The paper presents a configuration of mini CHP with the methane reformer and planar solid oxide fuel cell (SOFC) stacks. This mini CHP may produce electricity and superheated steam as well as preheat air and methane for the reformer along with cathode air used in the SOFC stack as an oxidant. Moreover, the mathematical model for this power plant has been created. The thermochemical reactor with impeded fluidized bed for autothermal steam reforming of methane (reformer) considered as the basis for the synthesis gas (syngas) production to fuel SOFC stacks has been studied experimentally as well. A fraction of conversion products has been oxidized by the air fed to the upper region of the impeded fluidized bed in order to carry out the endothermic methane steam reforming in a 1:3 ratio as well as to preheat products of these reactions. Studies have shown that syngas containing 55% of hydrogen could be produced by this reactor.
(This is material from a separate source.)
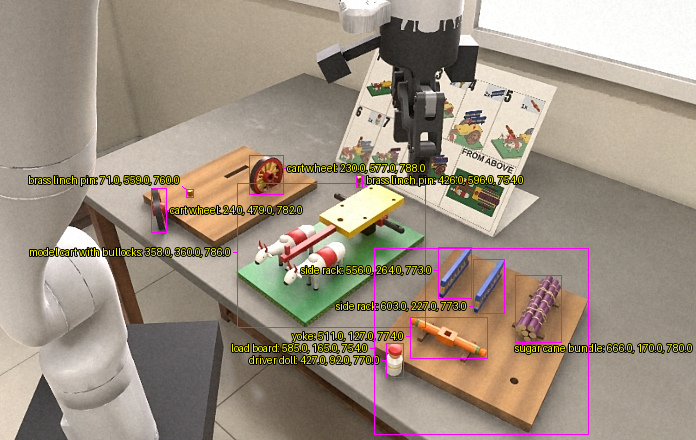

Basic dimensions of the reactor as well as flow rates of air, water and methane for the conversion of methane have been adjusted through mathematical modelling.

The paper provides heat balances for the reformer, SOFC stack and waste heat boiler (WHB) intended for generating superheated water steam along with preheating air and methane for the reformer as well as the preheated cathode air. The balances have formed the basis for calculating the following values: the useful product fraction in the reformer; fraction of hydrogen oxidized at SOFC anode; gross electric efficiency; anode temperature; exothermic effect of syngas hydrogen oxidation by air oxygen; excess entropy along with the Gibbs free energy change at standard conditions; electromotive force (EMF) of the fuel cell; specific flow rate of the equivalent fuel for producing electric and heat energy. Calculations have shown that the temperature of hydrogen oxidation products at SOFC anode is 850 °C; gross electric efficiency is 61.0%; EMF of one fuel cell is 0.985 V; fraction of hydrogen oxidized at SOFC anode is 64.6%; specific flow rate of the equivalent fuel for producing electric energy is 0.16 kg of eq.f./(kW·h) while that for heat generation amounts to 44.7 kg of eq.f./(GJ). All specific parameters are in agreement with the results of other studies.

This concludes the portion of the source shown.